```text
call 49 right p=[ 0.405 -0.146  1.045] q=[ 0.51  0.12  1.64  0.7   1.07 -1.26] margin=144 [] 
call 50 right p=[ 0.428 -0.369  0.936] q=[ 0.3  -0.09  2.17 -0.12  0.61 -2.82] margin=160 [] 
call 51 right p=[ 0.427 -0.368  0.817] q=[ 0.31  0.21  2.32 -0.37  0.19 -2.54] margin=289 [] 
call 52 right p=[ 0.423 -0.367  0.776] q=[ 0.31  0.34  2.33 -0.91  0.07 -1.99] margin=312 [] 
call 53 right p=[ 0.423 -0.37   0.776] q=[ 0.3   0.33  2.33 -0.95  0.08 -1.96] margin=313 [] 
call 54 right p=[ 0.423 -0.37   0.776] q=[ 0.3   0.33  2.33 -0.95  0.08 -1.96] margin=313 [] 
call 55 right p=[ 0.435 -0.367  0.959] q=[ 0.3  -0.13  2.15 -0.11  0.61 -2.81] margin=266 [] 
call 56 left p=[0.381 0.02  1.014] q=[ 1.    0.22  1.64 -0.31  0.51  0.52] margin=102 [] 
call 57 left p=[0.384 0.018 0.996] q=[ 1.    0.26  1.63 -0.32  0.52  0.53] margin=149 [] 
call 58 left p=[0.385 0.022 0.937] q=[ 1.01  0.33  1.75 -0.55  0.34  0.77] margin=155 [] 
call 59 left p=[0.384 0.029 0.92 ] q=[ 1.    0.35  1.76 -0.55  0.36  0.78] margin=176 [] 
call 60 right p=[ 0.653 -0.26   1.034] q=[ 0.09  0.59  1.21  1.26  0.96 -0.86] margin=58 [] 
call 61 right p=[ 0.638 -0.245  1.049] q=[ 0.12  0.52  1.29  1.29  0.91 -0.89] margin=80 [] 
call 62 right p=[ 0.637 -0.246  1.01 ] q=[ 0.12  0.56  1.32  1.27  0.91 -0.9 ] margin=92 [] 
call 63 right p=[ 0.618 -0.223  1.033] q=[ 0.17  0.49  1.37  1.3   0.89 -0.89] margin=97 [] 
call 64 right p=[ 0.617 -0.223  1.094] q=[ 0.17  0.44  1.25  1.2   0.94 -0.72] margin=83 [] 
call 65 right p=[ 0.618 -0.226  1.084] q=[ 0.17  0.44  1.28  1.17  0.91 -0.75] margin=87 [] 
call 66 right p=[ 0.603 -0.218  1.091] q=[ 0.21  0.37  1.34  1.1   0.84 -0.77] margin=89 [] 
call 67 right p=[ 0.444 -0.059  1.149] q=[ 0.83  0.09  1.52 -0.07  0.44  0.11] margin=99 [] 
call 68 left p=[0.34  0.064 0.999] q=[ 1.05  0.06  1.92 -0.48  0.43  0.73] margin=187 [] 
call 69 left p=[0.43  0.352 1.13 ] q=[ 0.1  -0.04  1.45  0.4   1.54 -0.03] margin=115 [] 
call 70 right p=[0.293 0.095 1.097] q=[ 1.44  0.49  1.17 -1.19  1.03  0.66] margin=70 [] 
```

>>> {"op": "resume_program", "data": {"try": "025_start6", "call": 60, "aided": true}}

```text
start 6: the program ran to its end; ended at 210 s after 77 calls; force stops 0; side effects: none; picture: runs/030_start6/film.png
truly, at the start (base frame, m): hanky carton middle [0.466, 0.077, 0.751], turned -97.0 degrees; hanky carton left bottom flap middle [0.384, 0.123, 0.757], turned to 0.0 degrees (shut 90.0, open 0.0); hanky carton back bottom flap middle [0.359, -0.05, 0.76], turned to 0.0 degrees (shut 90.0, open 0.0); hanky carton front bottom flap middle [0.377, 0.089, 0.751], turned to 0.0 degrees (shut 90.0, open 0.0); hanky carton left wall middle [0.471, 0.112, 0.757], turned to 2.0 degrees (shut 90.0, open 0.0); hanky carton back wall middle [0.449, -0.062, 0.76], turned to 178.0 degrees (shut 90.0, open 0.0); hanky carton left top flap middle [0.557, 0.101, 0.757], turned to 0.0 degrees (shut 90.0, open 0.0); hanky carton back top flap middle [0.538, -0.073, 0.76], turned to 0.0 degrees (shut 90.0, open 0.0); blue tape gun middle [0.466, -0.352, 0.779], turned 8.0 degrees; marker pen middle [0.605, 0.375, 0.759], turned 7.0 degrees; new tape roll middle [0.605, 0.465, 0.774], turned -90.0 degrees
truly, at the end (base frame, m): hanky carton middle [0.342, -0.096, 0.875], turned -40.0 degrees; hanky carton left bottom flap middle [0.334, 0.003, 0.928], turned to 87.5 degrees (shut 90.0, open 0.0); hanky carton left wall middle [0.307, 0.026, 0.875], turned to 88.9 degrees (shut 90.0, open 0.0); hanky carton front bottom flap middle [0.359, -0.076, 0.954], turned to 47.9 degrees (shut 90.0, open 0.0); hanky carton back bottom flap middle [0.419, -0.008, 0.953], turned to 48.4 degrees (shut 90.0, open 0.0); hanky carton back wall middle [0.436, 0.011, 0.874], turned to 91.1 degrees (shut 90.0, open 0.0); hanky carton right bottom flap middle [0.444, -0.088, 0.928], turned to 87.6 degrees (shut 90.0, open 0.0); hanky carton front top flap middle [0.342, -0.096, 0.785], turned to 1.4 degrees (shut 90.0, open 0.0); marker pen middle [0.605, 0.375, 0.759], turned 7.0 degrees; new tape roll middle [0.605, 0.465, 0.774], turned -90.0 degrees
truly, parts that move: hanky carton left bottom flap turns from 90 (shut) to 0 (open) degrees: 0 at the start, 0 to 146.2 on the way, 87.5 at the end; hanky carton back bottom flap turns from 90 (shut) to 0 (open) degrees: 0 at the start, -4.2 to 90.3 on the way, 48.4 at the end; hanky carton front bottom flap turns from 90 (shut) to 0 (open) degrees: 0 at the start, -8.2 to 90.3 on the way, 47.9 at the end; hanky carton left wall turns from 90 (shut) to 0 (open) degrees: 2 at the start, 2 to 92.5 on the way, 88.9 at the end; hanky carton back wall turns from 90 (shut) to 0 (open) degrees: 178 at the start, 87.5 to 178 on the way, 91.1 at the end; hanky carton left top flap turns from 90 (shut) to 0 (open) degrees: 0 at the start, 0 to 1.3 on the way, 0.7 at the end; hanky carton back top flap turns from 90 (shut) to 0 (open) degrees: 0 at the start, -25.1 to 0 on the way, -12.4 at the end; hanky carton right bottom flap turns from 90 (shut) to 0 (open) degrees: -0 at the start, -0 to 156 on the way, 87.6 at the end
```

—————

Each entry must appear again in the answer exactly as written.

```text
call 49 right p=[ 0.405 -0.146  1.045] q=[ 0.51  0.12  1.64  0.7   1.07 -1.26] margin=144 [] 
call 50 right p=[ 0.428 -0.369  0.936] q=[ 0.3  -0.09  2.17 -0.12  0.61 -2.82] margin=160 [] 
call 51 right p=[ 0.427 -0.368  0.817] q=[ 0.31  0.21  2.32 -0.37  0.19 -2.54] margin=289 [] 
call 52 right p=[ 0.423 -0.367  0.776] q=[ 0.31  0.34  2.33 -0.91  0.07 -1.99] margin=312 [] 
call 53 right p=[ 0.423 -0.37   0.776] q=[ 0.3   0.33  2.33 -0.95  0.08 -1.96] margin=313 [] 
call 54 right p=[ 0.423 -0.37   0.776] q=[ 0.3   0.33  2.33 -0.95  0.08 -1.96] margin=313 [] 
call 55 right p=[ 0.435 -0.367  0.959] q=[ 0.3  -0.13  2.15 -0.11  0.61 -2.81] margin=266 [] 
call 56 left p=[0.381 0.02  1.014] q=[ 1.    0.22  1.64 -0.31  0.51  0.52] margin=102 [] 
call 57 left p=[0.384 0.018 0.996] q=[ 1.    0.26  1.63 -0.32  0.52  0.53] margin=149 [] 
call 58 left p=[0.385 0.022 0.937] q=[ 1.01  0.33  1.75 -0.55  0.34  0.77] margin=155 [] 
call 59 left p=[0.384 0.029 0.92 ] q=[ 1.    0.35  1.76 -0.55  0.36  0.78] margin=176 [] 
call 60 right p=[ 0.653 -0.26   1.034] q=[ 0.09  0.59  1.21  1.26  0.96 -0.86] margin=58 [] 
call 61 right p=[ 0.638 -0.245  1.049] q=[ 0.12  0.52  1.29  1.29  0.91 -0.89] margin=80 [] 
call 62 right p=[ 0.637 -0.246  1.01 ] q=[ 0.12  0.56  1.32  1.27  0.91 -0.9 ] margin=92 [] 
call 63 right p=[ 0.618 -0.223  1.033] q=[ 0.17  0.49  1.37  1.3   0.89 -0.89] margin=97 [] 
call 64 right p=[ 0.617 -0.223  1.094] q=[ 0.17  0.44  1.25  1.2   0.94 -0.72] margin=83 [] 
call 65 right p=[ 0.618 -0.226  1.084] q=[ 0.17  0.44  1.28  1.17  0.91 -0.75] margin=87 [] 
call 66 right p=[ 0.603 -0.218  1.091] q=[ 0.21  0.37  1.34  1.1   0.84 -0.77] margin=89 [] 
call 67 right p=[ 0.444 -0.059  1.149] q=[ 0.83  0.09  1.52 -0.07  0.44  0.11] margin=99 [] 
call 68 left p=[0.34  0.064 0.999] q=[ 1.05  0.06  1.92 -0.48  0.43  0.73] margin=187 [] 
call 69 left p=[0.43  0.352 1.13 ] q=[ 0.1  -0.04  1.45  0.4   1.54 -0.03] margin=115 [] 
call 70 right p=[0.293 0.095 1.097] q=[ 1.44  0.49  1.17 -1.19  1.03  0.66] margin=70 [] 
```

>>> {"op": "resume_program", "data": {"try": "025_start6", "call": 60, "aided": true}}

```text
start 6: the program ran to its end; ended at 210 s after 77 calls; force stops 0; side effects: none; picture: runs/030_start6/film.png
truly, at the start (base frame, m): hanky carton middle [0.466, 0.077, 0.751], turned -97.0 degrees; hanky carton left bottom flap middle [0.384, 0.123, 0.757], turned to 0.0 degrees (shut 90.0, open 0.0); hanky carton back bottom flap middle [0.359, -0.05, 0.76], turned to 0.0 degrees (shut 90.0, open 0.0); hanky carton front bottom flap middle [0.377, 0.089, 0.751], turned to 0.0 degrees (shut 90.0, open 0.0); hanky carton left wall middle [0.471, 0.112, 0.757], turned to 2.0 degrees (shut 90.0, open 0.0); hanky carton back wall middle [0.449, -0.062, 0.76], turned to 178.0 degrees (shut 90.0, open 0.0); hanky carton left top flap middle [0.557, 0.101, 0.757], turned to 0.0 degrees (shut 90.0, open 0.0); hanky carton back top flap middle [0.538, -0.073, 0.76], turned to 0.0 degrees (shut 90.0, open 0.0); blue tape gun middle [0.466, -0.352, 0.779], turned 8.0 degrees; marker pen middle [0.605, 0.375, 0.759], turned 7.0 degrees; new tape roll middle [0.605, 0.465, 0.774], turned -90.0 degrees
truly, at the end (base frame, m): hanky carton middle [0.342, -0.096, 0.875], turned -40.0 degrees; hanky carton left bottom flap middle [0.334, 0.003, 0.928], turned to 87.5 degrees (shut 90.0, open 0.0); hanky carton left wall middle [0.307, 0.026, 0.875], turned to 88.9 degrees (shut 90.0, open 0.0); hanky carton front bottom flap middle [0.359, -0.076, 0.954], turned to 47.9 degrees (shut 90.0, open 0.0); hanky carton back bottom flap middle [0.419, -0.008, 0.953], turned to 48.4 degrees (shut 90.0, open 0.0); hanky carton back wall middle [0.436, 0.011, 0.874], turned to 91.1 degrees (shut 90.0, open 0.0); hanky carton right bottom flap middle [0.444, -0.088, 0.928], turned to 87.6 degrees (shut 90.0, open 0.0); hanky carton front top flap middle [0.342, -0.096, 0.785], turned to 1.4 degrees (shut 90.0, open 0.0); marker pen middle [0.605, 0.375, 0.759], turned 7.0 degrees; new tape roll middle [0.605, 0.465, 0.774], turned -90.0 degrees
truly, parts that move: hanky carton left bottom flap turns from 90 (shut) to 0 (open) degrees: 0 at the start, 0 to 146.2 on the way, 87.5 at the end; hanky carton back bottom flap turns from 90 (shut) to 0 (open) degrees: 0 at the start, -4.2 to 90.3 on the way, 48.4 at the end; hanky carton front bottom flap turns from 90 (shut) to 0 (open) degrees: 0 at the start, -8.2 to 90.3 on the way, 47.9 at the end; hanky carton left wall turns from 90 (shut) to 0 (open) degrees: 2 at the start, 2 to 92.5 on the way, 88.9 at the end; hanky carton back wall turns from 90 (shut) to 0 (open) degrees: 178 at the start, 87.5 to 178 on the way, 91.1 at the end; hanky carton left top flap turns from 90 (shut) to 0 (open) degrees: 0 at the start, 0 to 1.3 on the way, 0.7 at the end; hanky carton back top flap turns from 90 (shut) to 0 (open) degrees: 0 at the start, -25.1 to 0 on the way, -12.4 at the end; hanky carton right bottom flap turns from 90 (shut) to 0 (open) degrees: -0 at the start, -0 to 156 on the way, 87.6 at the end
```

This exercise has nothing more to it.